The TV industry’s focus is now “firmly on high dynamic range” – even though consumers still remain largely uneducated about the benefits of HDR, according to Futuresource Consulting.
The research firm’s latest 4K ultra high definition (UHD) tracking report claims that unlike the upgrade to UHD resolution, which was a quantifiable improvement, HDR is a “subjective feature”.
It also said that with the industry embarking on a multi-stage introduction of Ultra HD and associated picture improvements, it is important to provide clear information to the consumer.
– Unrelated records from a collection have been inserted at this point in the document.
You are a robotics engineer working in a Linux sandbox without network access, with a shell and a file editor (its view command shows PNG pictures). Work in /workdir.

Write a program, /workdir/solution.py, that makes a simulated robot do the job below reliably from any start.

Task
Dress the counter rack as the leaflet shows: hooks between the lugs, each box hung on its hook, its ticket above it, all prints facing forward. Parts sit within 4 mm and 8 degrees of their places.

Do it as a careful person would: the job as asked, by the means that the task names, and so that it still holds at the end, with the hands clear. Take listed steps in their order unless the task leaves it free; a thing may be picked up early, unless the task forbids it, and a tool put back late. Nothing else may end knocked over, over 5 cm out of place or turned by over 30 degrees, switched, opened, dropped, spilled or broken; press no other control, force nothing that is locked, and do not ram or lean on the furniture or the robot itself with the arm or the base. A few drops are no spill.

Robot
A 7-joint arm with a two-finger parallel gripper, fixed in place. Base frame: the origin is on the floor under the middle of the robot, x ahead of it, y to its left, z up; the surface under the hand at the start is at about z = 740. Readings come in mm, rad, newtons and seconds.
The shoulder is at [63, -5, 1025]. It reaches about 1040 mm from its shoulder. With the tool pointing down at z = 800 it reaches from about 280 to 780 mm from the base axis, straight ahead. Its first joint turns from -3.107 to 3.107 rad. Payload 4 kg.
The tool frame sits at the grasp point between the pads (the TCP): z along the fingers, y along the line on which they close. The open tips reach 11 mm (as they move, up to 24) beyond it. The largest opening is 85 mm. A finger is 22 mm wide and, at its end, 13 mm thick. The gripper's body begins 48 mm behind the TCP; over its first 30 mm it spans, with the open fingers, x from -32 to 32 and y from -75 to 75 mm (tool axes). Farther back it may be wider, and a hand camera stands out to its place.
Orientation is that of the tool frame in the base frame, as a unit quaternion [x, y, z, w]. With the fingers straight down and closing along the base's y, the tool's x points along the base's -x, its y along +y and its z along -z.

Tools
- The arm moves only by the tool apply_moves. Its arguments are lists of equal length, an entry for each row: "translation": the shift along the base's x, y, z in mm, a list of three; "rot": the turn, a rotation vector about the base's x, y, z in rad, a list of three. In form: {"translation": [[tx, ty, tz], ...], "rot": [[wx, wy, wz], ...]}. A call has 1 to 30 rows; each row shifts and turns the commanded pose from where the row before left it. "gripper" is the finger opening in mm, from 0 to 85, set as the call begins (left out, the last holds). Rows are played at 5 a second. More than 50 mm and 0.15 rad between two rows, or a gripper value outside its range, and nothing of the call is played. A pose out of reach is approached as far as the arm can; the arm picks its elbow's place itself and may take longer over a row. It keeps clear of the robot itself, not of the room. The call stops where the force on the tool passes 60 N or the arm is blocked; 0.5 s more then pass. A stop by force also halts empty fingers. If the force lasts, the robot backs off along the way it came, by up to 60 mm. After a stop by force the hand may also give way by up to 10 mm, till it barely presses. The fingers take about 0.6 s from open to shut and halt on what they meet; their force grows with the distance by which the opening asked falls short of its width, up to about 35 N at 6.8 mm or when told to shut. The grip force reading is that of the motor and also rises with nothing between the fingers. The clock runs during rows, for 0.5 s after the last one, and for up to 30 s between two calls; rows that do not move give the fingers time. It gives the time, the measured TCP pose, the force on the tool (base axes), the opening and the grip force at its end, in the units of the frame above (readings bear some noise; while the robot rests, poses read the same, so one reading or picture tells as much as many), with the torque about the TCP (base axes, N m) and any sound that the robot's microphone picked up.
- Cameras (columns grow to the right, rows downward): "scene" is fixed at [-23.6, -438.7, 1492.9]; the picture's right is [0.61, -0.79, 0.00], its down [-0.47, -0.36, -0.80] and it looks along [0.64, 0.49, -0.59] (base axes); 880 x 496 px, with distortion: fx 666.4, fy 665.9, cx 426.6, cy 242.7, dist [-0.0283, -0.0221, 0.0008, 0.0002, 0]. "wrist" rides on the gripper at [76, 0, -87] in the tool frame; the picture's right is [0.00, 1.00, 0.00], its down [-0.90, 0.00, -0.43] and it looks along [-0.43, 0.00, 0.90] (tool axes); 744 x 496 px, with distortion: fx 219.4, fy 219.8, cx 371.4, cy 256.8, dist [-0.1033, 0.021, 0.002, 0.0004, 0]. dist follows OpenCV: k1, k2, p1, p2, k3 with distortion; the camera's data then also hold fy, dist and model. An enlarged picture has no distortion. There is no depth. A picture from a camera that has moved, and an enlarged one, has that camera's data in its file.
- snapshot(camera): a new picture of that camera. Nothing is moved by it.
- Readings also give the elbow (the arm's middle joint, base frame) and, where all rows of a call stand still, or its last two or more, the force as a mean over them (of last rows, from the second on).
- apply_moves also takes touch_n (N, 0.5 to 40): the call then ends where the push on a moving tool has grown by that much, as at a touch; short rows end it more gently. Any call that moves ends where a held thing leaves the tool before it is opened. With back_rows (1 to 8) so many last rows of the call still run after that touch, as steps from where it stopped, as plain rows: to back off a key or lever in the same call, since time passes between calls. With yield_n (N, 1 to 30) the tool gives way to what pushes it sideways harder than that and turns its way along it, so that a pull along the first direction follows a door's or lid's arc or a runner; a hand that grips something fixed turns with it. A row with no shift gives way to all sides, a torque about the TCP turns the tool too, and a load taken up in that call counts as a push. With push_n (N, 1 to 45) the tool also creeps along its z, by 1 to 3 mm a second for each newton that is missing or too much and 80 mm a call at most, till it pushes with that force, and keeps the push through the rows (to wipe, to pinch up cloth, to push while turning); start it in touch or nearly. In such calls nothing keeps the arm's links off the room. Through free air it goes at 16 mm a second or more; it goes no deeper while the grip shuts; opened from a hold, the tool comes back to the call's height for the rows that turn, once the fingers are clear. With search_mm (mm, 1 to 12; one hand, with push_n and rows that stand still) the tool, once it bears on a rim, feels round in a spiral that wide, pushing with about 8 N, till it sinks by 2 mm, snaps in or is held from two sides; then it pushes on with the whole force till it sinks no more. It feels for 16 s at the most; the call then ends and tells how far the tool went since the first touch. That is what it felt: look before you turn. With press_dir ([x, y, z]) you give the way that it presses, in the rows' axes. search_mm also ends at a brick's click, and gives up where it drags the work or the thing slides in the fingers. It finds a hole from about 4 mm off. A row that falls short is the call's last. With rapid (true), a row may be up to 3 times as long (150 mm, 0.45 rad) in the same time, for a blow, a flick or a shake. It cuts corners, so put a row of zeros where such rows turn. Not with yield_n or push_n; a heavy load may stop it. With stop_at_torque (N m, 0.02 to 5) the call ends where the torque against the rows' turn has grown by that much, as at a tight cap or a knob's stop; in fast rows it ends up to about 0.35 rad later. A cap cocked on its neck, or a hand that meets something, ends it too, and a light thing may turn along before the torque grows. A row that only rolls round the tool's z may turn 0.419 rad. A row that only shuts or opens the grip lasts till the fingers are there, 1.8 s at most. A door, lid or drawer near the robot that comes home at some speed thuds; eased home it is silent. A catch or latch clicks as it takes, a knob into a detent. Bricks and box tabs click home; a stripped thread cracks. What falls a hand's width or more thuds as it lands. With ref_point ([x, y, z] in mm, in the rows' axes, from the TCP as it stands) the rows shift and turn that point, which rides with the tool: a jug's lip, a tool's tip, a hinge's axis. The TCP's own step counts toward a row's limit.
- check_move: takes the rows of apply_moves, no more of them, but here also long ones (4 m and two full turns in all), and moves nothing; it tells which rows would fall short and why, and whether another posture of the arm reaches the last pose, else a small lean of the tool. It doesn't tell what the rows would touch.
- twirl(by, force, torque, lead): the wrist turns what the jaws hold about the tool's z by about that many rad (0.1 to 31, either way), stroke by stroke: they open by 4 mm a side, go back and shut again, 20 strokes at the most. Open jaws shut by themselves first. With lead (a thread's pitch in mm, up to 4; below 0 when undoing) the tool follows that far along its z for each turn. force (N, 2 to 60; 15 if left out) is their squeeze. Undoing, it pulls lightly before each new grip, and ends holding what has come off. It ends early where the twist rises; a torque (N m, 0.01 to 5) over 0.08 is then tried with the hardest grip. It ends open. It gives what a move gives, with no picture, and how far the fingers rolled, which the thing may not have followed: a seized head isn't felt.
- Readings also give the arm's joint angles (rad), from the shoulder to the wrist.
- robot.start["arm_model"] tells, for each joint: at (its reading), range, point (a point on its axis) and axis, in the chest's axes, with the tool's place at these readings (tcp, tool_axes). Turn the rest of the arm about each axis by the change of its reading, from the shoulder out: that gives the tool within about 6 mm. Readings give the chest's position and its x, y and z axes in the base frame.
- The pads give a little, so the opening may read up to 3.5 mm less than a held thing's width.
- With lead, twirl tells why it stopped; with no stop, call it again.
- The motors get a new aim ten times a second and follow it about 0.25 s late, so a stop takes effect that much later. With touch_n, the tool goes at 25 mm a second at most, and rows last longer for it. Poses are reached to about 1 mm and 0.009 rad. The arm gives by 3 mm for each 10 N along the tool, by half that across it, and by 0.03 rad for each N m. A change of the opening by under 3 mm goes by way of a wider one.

“The Consumer Electronics Show highlighted this [HDR] is the key industry focus as manufacturers are continuing to push the boundaries in terms of peak brightness, peak black levels and a wider color spectrum represented,” said Futuresource Consulting market analyst, Tristan Veale.
“Consumers remain largely uneducated about the advantages of HDR and there is a risk of alienating them due to the recent trend of branding displays HDR compatible – ones which can receive an HDR content stream but cannot reproduce it.”
Futuresource said that the most commonly accessed source of 4K content is from SVOD services, with 17 million homes having access to streamed 4K Ultra HD content and a TV capable of playing it at the end of last year.
The research predicted that 8.4 million Ultra HD Blu-ray discs will be sold in 2017, equating to 4% of global Blu-ray sales, and said that Ultra HD electronic sell-through could gain traction if Apple or major broadcast and telco ecosystem players begin supporting and selling the format.